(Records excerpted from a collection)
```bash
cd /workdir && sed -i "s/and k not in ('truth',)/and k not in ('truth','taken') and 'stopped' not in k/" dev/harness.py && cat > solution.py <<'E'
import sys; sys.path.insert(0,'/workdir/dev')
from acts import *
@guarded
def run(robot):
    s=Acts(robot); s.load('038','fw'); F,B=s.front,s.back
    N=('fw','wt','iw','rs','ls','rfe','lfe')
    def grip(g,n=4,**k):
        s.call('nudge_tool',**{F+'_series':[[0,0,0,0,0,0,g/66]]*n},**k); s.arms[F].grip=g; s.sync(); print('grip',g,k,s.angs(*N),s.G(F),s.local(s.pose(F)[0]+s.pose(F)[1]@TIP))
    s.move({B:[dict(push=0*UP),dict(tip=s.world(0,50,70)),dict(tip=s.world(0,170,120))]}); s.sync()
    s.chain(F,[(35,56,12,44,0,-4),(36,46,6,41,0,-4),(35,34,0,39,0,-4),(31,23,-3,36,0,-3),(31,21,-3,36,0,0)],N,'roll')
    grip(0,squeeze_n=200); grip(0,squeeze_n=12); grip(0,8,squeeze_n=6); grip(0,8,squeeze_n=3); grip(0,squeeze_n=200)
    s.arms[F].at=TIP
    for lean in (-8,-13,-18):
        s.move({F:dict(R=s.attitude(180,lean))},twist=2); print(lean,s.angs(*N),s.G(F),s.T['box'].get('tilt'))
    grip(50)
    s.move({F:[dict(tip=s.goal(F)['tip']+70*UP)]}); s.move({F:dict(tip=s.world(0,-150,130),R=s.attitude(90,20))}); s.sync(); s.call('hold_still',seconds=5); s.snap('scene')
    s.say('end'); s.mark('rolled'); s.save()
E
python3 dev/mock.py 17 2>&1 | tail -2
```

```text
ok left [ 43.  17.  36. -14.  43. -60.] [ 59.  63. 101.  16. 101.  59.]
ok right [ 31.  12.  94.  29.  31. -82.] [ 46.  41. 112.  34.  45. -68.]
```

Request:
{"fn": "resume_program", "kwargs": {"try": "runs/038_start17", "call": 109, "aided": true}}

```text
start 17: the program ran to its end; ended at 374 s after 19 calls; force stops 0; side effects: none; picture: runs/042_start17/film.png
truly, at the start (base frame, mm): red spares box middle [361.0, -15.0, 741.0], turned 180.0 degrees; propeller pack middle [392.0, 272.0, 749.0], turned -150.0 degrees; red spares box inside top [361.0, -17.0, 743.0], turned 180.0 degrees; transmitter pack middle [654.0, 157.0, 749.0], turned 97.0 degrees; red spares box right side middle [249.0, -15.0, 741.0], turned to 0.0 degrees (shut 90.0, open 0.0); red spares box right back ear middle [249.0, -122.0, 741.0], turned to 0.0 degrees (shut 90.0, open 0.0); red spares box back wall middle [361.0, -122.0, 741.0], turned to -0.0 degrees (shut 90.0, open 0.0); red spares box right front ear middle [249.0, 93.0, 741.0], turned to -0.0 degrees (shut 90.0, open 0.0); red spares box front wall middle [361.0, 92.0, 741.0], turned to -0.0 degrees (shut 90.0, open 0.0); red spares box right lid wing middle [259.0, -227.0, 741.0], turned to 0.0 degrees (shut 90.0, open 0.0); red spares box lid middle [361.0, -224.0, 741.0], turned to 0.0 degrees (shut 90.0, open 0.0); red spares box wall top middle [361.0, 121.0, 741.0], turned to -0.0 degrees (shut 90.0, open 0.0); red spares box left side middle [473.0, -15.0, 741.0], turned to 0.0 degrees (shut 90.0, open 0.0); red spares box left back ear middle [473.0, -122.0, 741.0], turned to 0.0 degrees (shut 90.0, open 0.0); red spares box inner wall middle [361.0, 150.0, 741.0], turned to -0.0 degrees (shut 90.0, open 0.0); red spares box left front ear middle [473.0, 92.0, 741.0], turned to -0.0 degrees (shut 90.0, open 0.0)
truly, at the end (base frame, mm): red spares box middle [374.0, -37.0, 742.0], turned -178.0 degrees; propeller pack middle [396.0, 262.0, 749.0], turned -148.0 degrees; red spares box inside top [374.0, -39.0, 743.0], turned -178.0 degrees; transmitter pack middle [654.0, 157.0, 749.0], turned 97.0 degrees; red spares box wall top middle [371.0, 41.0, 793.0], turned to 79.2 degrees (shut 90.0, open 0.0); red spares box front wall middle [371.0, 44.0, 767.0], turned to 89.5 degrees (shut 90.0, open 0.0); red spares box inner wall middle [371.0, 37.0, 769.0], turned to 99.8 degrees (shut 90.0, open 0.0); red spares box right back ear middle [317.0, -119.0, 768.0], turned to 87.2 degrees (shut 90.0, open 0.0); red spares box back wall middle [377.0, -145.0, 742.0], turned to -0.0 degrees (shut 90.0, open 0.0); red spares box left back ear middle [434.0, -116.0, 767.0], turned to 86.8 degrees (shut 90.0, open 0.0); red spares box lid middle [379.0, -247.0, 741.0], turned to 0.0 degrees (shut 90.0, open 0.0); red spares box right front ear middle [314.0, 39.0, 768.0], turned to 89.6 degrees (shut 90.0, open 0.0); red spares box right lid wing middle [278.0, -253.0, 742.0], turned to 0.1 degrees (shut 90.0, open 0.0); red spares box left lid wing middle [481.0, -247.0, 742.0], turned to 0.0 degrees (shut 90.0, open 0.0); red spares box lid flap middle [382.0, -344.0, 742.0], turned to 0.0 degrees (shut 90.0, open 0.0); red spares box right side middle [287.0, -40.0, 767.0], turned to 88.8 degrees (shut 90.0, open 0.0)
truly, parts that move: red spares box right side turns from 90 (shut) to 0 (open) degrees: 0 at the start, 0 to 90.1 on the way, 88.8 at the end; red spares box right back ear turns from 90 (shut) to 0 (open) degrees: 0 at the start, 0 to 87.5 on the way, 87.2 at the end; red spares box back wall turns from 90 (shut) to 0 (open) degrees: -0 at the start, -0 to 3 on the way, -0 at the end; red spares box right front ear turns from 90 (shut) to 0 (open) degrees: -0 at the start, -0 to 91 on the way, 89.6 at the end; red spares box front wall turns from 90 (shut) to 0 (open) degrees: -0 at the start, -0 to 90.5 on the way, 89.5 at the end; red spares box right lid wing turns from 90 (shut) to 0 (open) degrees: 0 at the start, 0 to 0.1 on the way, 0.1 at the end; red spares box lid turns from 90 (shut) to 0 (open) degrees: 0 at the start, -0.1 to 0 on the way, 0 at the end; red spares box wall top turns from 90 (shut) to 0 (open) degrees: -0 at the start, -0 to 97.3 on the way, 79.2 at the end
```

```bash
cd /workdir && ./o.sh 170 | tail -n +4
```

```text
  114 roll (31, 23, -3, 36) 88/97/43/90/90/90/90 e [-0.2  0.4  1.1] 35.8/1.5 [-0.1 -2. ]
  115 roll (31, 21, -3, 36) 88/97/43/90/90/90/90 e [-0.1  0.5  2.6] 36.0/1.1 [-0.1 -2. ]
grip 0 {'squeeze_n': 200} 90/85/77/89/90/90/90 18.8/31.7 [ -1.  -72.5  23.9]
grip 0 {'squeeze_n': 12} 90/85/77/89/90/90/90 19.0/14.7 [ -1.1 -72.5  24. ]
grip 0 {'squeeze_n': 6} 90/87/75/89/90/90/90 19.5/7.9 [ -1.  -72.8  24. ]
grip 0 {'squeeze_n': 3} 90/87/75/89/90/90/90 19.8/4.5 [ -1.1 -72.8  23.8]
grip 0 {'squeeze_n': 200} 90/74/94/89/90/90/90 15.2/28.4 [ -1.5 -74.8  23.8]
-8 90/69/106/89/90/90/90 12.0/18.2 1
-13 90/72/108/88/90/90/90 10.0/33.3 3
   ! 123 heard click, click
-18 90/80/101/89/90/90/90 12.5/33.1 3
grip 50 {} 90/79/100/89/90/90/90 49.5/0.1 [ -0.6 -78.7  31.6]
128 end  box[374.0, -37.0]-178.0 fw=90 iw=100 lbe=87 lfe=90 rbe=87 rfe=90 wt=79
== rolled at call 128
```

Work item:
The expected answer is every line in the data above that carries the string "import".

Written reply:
import sys; sys.path.insert(0,'/workdir/dev')
from acts import *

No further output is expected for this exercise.